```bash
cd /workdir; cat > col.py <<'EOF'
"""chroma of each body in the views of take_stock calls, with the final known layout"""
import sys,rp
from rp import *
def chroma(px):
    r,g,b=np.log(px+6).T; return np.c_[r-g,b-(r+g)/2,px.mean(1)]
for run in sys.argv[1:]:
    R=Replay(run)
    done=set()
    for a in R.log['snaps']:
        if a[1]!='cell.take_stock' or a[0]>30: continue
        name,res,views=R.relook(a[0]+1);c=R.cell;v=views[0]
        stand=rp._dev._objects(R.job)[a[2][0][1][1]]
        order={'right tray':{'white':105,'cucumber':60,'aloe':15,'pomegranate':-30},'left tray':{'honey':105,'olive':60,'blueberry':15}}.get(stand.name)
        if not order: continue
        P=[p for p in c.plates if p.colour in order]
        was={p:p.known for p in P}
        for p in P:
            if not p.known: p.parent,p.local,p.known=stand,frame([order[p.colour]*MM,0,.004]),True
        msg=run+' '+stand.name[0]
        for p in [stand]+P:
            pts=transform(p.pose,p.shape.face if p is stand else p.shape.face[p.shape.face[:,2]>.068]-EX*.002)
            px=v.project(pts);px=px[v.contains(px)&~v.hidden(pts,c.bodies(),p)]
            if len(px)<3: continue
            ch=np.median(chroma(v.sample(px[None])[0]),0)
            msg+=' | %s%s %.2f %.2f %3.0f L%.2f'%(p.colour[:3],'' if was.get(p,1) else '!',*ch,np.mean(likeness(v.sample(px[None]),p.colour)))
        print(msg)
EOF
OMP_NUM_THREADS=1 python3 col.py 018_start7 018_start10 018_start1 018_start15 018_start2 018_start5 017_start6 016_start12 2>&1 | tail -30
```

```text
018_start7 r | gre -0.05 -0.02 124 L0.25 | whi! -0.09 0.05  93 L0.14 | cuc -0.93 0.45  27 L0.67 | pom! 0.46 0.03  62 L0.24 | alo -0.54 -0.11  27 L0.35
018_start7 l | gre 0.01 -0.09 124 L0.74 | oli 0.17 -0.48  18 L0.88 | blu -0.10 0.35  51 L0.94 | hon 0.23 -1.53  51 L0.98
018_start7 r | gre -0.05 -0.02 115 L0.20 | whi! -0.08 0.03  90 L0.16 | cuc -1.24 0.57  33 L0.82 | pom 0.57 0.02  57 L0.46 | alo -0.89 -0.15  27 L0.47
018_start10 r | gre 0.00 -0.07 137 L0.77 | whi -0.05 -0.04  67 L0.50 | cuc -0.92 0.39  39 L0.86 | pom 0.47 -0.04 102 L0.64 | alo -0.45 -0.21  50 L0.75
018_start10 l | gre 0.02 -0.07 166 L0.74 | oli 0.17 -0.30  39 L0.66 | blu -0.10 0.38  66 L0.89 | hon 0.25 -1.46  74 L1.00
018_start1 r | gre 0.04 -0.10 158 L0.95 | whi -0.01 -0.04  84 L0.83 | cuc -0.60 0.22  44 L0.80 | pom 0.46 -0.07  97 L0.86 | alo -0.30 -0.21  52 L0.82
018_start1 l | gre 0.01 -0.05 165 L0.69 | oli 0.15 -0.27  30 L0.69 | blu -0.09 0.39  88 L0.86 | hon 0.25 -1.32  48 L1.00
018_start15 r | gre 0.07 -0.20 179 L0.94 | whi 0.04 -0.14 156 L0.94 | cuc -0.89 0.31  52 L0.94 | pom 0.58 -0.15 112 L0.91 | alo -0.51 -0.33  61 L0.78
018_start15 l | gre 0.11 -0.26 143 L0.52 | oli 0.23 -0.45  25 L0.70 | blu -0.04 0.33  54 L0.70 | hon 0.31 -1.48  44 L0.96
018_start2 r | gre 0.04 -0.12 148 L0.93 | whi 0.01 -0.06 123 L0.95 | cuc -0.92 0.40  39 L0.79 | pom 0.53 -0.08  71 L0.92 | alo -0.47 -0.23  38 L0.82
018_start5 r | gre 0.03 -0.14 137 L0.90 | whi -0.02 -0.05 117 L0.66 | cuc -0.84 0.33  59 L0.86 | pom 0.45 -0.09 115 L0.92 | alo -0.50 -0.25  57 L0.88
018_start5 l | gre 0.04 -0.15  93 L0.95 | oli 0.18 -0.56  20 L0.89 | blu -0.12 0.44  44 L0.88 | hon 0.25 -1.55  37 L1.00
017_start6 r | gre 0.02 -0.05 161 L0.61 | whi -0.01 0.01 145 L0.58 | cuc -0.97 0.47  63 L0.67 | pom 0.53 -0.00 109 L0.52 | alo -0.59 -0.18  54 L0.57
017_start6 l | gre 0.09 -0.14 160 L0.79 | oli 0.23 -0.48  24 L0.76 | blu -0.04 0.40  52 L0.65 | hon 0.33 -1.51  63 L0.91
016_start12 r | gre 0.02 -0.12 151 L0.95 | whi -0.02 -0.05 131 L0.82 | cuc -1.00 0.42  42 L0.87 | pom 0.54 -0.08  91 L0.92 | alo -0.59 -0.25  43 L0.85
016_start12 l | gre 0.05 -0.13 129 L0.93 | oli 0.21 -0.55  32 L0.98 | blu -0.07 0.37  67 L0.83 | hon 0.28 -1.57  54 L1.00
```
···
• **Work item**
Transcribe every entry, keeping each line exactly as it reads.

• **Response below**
```bash
cd /workdir; cat > col.py <<'EOF'
"""chroma of each body in the views of take_stock calls, with the final known layout"""
import sys,rp
from rp import *
def chroma(px):
    r,g,b=np.log(px+6).T; return np.c_[r-g,b-(r+g)/2,px.mean(1)]
for run in sys.argv[1:]:
    R=Replay(run)
    done=set()
    for a in R.log['snaps']:
        if a[1]!='cell.take_stock' or a[0]>30: continue
        name,res,views=R.relook(a[0]+1);c=R.cell;v=views[0]
        stand=rp._dev._objects(R.job)[a[2][0][1][1]]
        order={'right tray':{'white':105,'cucumber':60,'aloe':15,'pomegranate':-30},'left tray':{'honey':105,'olive':60,'blueberry':15}}.get(stand.name)
        if not order: continue
        P=[p for p in c.plates if p.colour in order]
        was={p:p.known for p in P}
        for p in P:
            if not p.known: p.parent,p.local,p.known=stand,frame([order[p.colour]*MM,0,.004]),True
        msg=run+' '+stand.name[0]
        for p in [stand]+P:
            pts=transform(p.pose,p.shape.face if p is stand else p.shape.face[p.shape.face[:,2]>.068]-EX*.002)
            px=v.project(pts);px=px[v.contains(px)&~v.hidden(pts,c.bodies(),p)]
            if len(px)<3: continue
            ch=np.median(chroma(v.sample(px[None])[0]),0)
            msg+=' | %s%s %.2f %.2f %3.0f L%.2f'%(p.colour[:3],'' if was.get(p,1) else '!',*ch,np.mean(likeness(v.sample(px[None]),p.colour)))
        print(msg)
EOF
OMP_NUM_THREADS=1 python3 col.py 018_start7 018_start10 018_start1 018_start15 018_start2 018_start5 017_start6 016_start12 2>&1 | tail -30
```

```text
018_start7 r | gre -0.05 -0.02 124 L0.25 | whi! -0.09 0.05  93 L0.14 | cuc -0.93 0.45  27 L0.67 | pom! 0.46 0.03  62 L0.24 | alo -0.54 -0.11  27 L0.35
018_start7 l | gre 0.01 -0.09 124 L0.74 | oli 0.17 -0.48  18 L0.88 | blu -0.10 0.35  51 L0.94 | hon 0.23 -1.53  51 L0.98
018_start7 r | gre -0.05 -0.02 115 L0.20 | whi! -0.08 0.03  90 L0.16 | cuc -1.24 0.57  33 L0.82 | pom 0.57 0.02  57 L0.46 | alo -0.89 -0.15  27 L0.47
018_start10 r | gre 0.00 -0.07 137 L0.77 | whi -0.05 -0.04  67 L0.50 | cuc -0.92 0.39  39 L0.86 | pom 0.47 -0.04 102 L0.64 | alo -0.45 -0.21  50 L0.75
018_start10 l | gre 0.02 -0.07 166 L0.74 | oli 0.17 -0.30  39 L0.66 | blu -0.10 0.38  66 L0.89 | hon 0.25 -1.46  74 L1.00
018_start1 r | gre 0.04 -0.10 158 L0.95 | whi -0.01 -0.04  84 L0.83 | cuc -0.60 0.22  44 L0.80 | pom 0.46 -0.07  97 L0.86 | alo -0.30 -0.21  52 L0.82
018_start1 l | gre 0.01 -0.05 165 L0.69 | oli 0.15 -0.27  30 L0.69 | blu -0.09 0.39  88 L0.86 | hon 0.25 -1.32  48 L1.00
018_start15 r | gre 0.07 -0.20 179 L0.94 | whi 0.04 -0.14 156 L0.94 | cuc -0.89 0.31  52 L0.94 | pom 0.58 -0.15 112 L0.91 | alo -0.51 -0.33  61 L0.78
018_start15 l | gre 0.11 -0.26 143 L0.52 | oli 0.23 -0.45  25 L0.70 | blu -0.04 0.33  54 L0.70 | hon 0.31 -1.48  44 L0.96
018_start2 r | gre 0.04 -0.12 148 L0.93 | whi 0.01 -0.06 123 L0.95 | cuc -0.92 0.40  39 L0.79 | pom 0.53 -0.08  71 L0.92 | alo -0.47 -0.23  38 L0.82
018_start5 r | gre 0.03 -0.14 137 L0.90 | whi -0.02 -0.05 117 L0.66 | cuc -0.84 0.33  59 L0.86 | pom 0.45 -0.09 115 L0.92 | alo -0.50 -0.25  57 L0.88
018_start5 l | gre 0.04 -0.15  93 L0.95 | oli 0.18 -0.56  20 L0.89 | blu -0.12 0.44  44 L0.88 | hon 0.25 -1.55  37 L1.00
017_start6 r | gre 0.02 -0.05 161 L0.61 | whi -0.01 0.01 145 L0.58 | cuc -0.97 0.47  63 L0.67 | pom 0.53 -0.00 109 L0.52 | alo -0.59 -0.18  54 L0.57
017_start6 l | gre 0.09 -0.14 160 L0.79 | oli 0.23 -0.48  24 L0.76 | blu -0.04 0.40  52 L0.65 | hon 0.33 -1.51  63 L0.91
016_start12 r | gre 0.02 -0.12 151 L0.95 | whi -0.02 -0.05 131 L0.82 | cuc -1.00 0.42  42 L0.87 | pom 0.54 -0.08  91 L0.92 | alo -0.59 -0.25  43 L0.85
016_start12 l | gre 0.05 -0.13 129 L0.93 | oli 0.21 -0.55  32 L0.98 | blu -0.07 0.37  67 L0.83 | hon 0.28 -1.57  54 L1.00
```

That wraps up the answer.